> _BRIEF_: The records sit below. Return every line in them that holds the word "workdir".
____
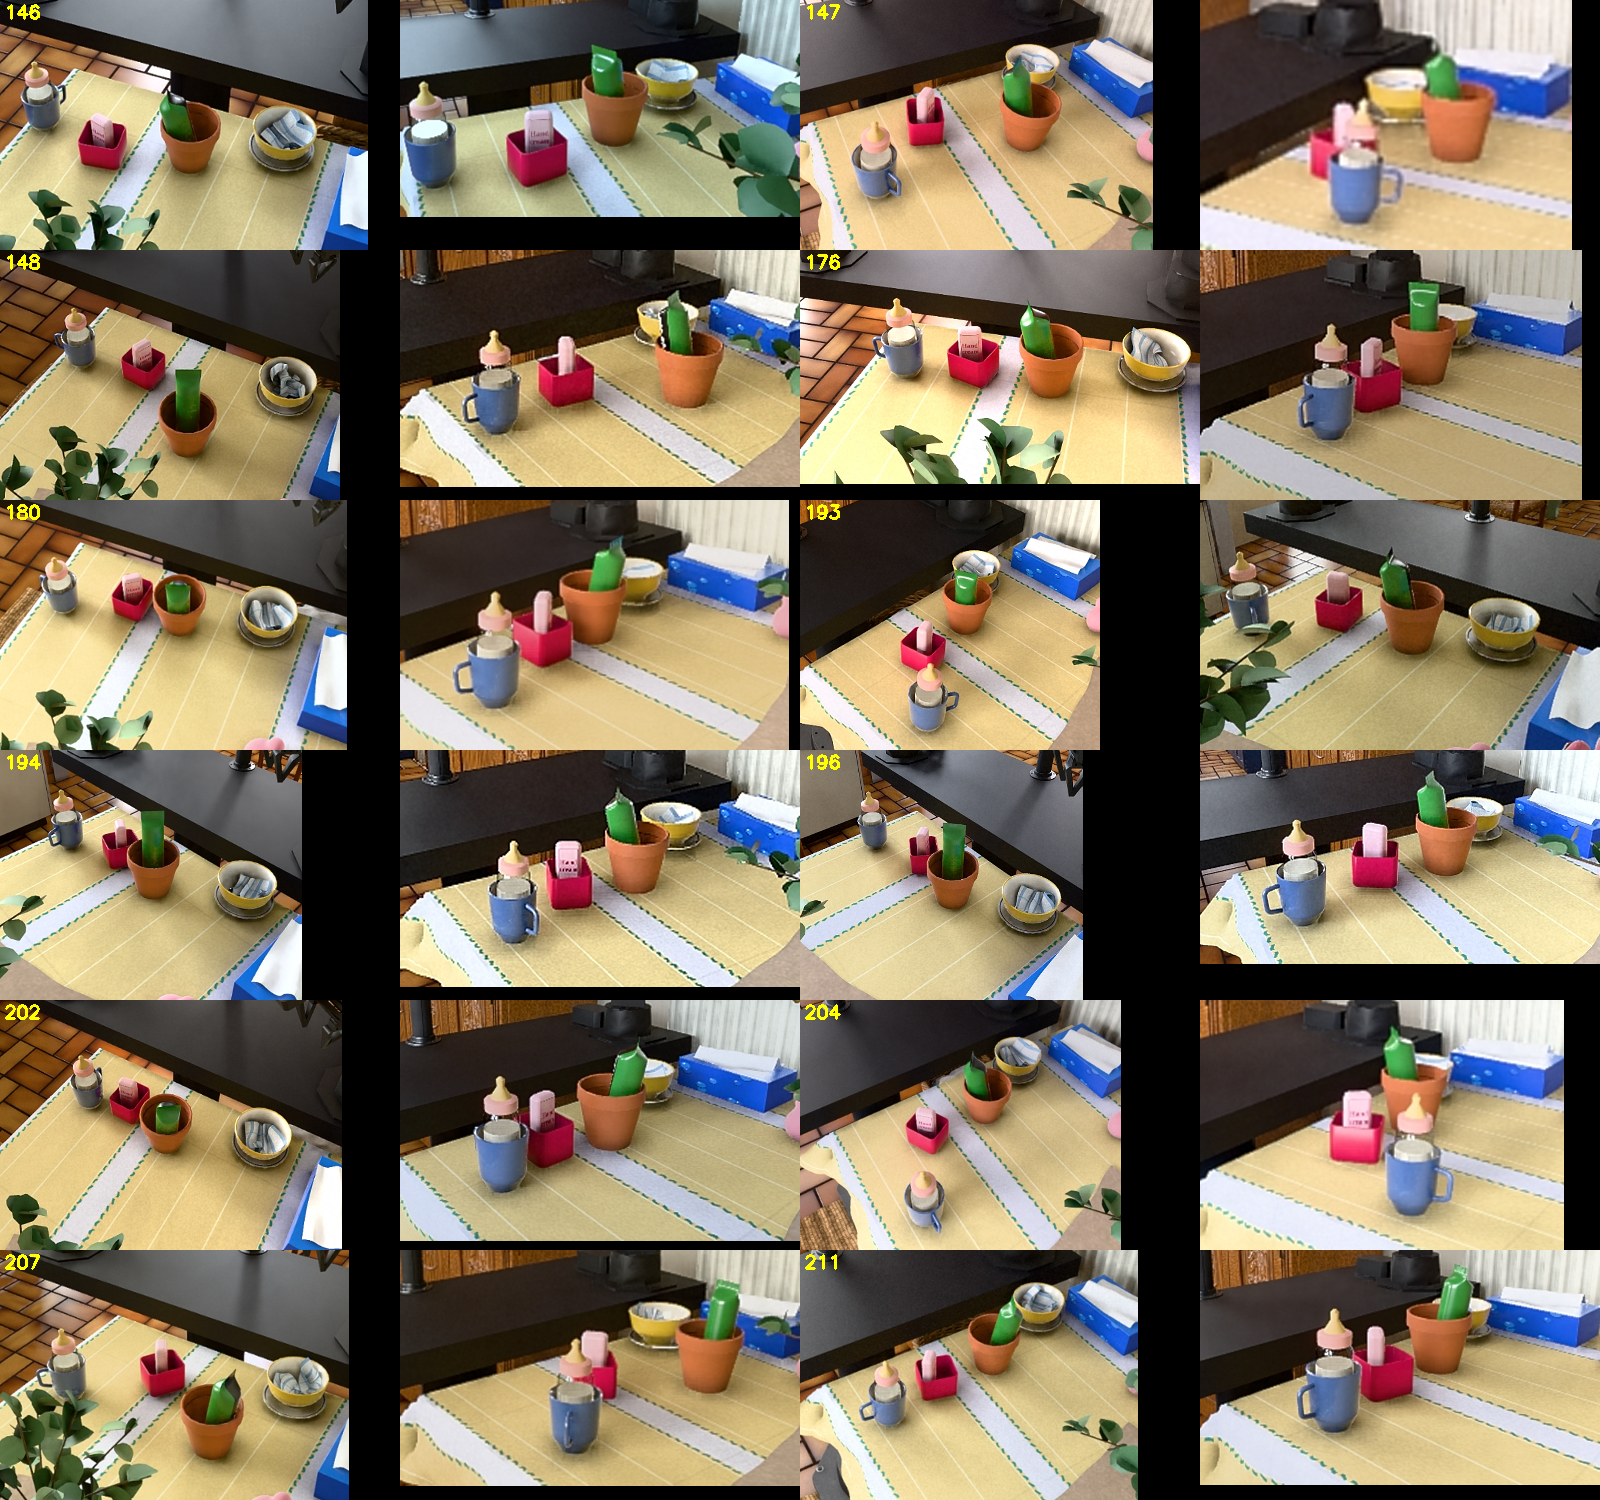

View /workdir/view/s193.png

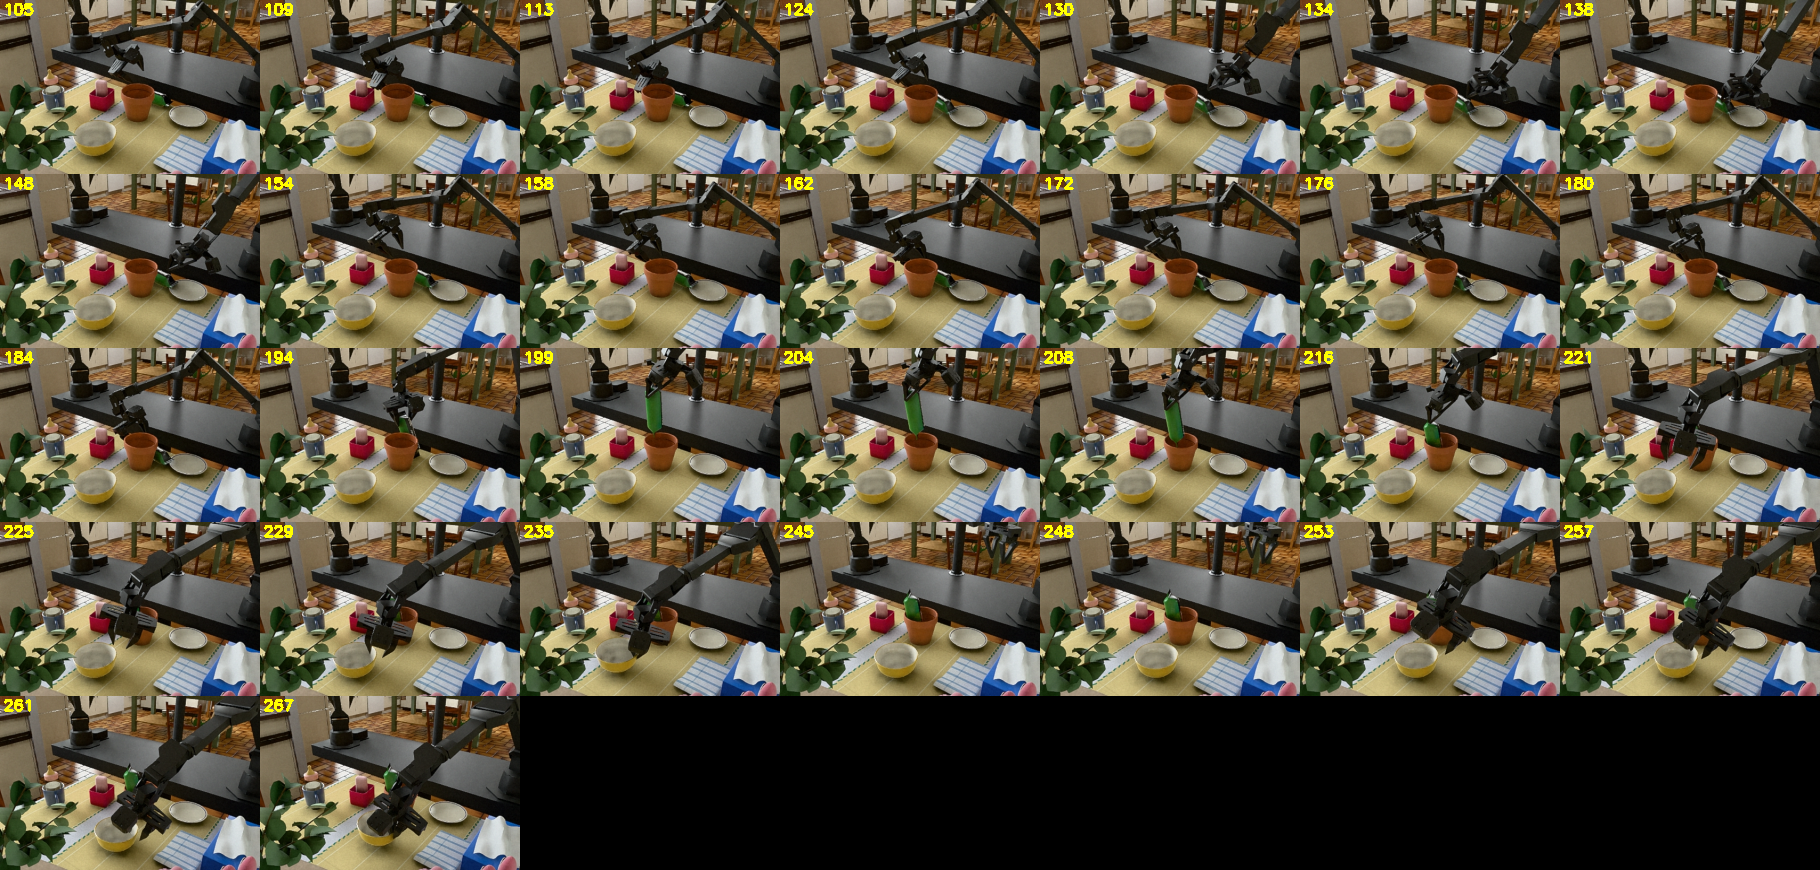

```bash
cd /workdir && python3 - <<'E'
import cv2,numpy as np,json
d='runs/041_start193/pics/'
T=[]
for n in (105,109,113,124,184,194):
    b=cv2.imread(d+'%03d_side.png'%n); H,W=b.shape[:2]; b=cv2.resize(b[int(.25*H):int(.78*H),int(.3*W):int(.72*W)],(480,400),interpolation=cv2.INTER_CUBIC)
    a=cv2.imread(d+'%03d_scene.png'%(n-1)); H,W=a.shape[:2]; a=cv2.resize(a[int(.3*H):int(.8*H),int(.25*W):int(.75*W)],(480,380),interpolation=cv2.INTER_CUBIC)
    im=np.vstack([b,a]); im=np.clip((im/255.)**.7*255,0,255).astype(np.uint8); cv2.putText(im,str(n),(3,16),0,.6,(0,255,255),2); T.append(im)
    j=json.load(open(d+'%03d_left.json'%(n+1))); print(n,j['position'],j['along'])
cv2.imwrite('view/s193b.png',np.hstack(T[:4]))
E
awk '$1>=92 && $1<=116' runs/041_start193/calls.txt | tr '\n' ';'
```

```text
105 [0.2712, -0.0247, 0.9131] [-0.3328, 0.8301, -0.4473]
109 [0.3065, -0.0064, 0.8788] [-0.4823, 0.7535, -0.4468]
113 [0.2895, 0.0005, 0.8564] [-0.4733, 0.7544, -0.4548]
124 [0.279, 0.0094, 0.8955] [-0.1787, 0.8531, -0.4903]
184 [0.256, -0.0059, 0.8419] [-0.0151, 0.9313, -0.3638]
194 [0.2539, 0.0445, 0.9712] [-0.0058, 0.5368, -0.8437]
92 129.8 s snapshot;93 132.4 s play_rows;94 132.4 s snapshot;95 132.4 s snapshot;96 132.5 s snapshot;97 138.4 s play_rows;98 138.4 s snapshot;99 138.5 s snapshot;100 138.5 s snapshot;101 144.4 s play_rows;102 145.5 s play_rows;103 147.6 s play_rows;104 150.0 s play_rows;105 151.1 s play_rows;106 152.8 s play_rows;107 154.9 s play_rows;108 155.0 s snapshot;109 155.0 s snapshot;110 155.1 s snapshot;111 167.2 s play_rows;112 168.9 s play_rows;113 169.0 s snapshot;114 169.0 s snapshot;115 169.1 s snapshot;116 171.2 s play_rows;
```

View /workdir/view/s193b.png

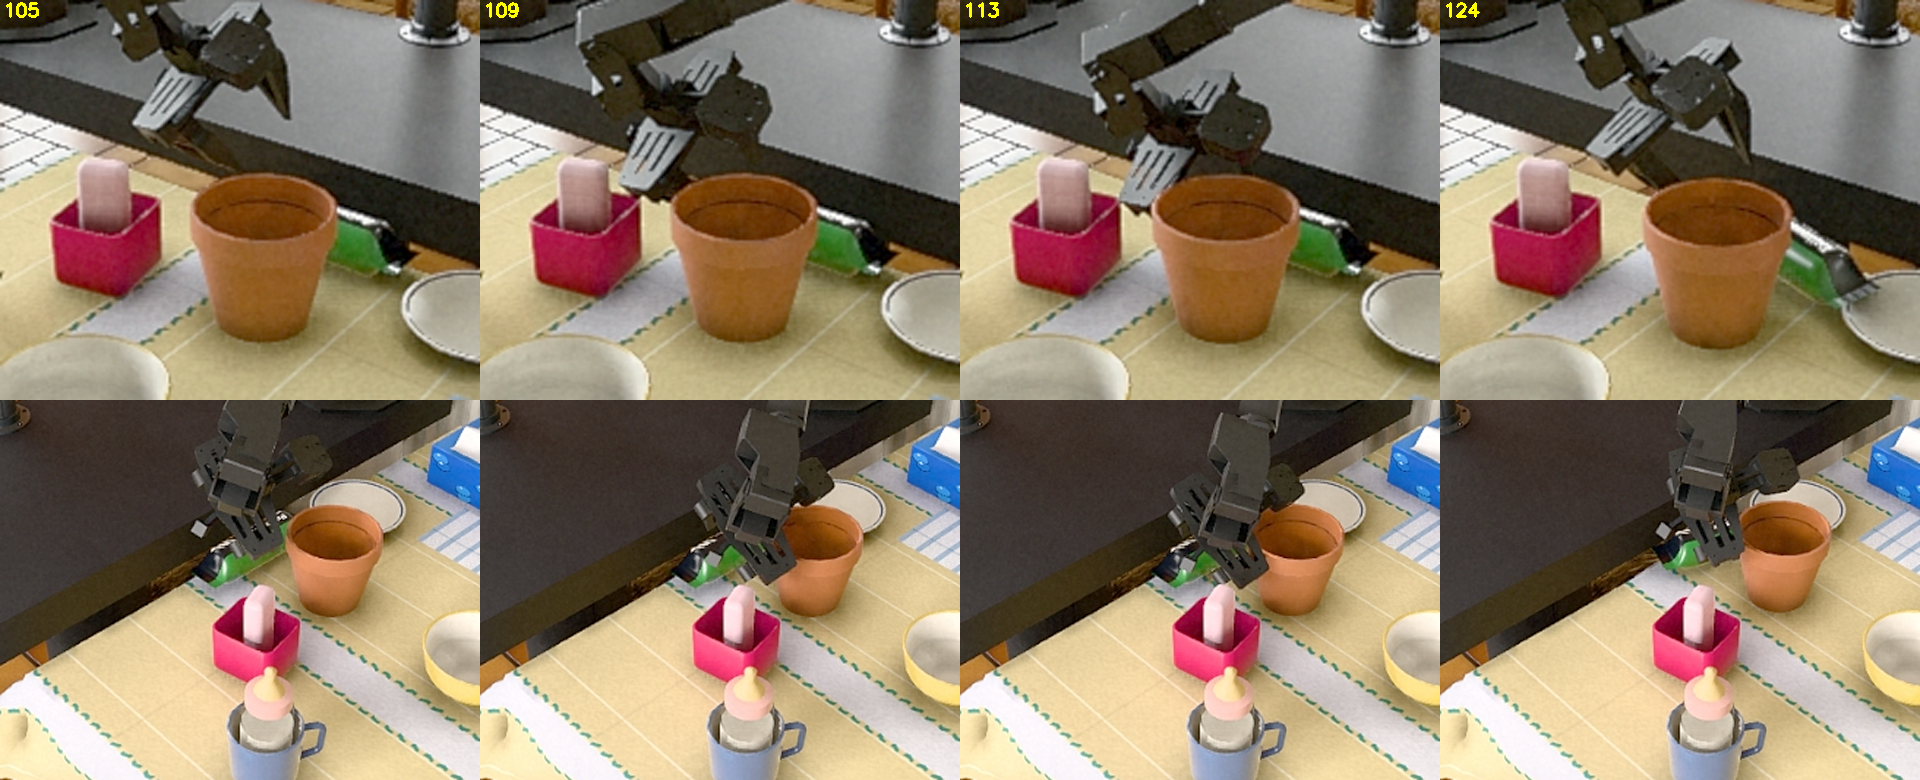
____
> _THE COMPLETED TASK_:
View /workdir/view/s193.png
cd /workdir && python3 - <<'E'
View /workdir/view/s193b.png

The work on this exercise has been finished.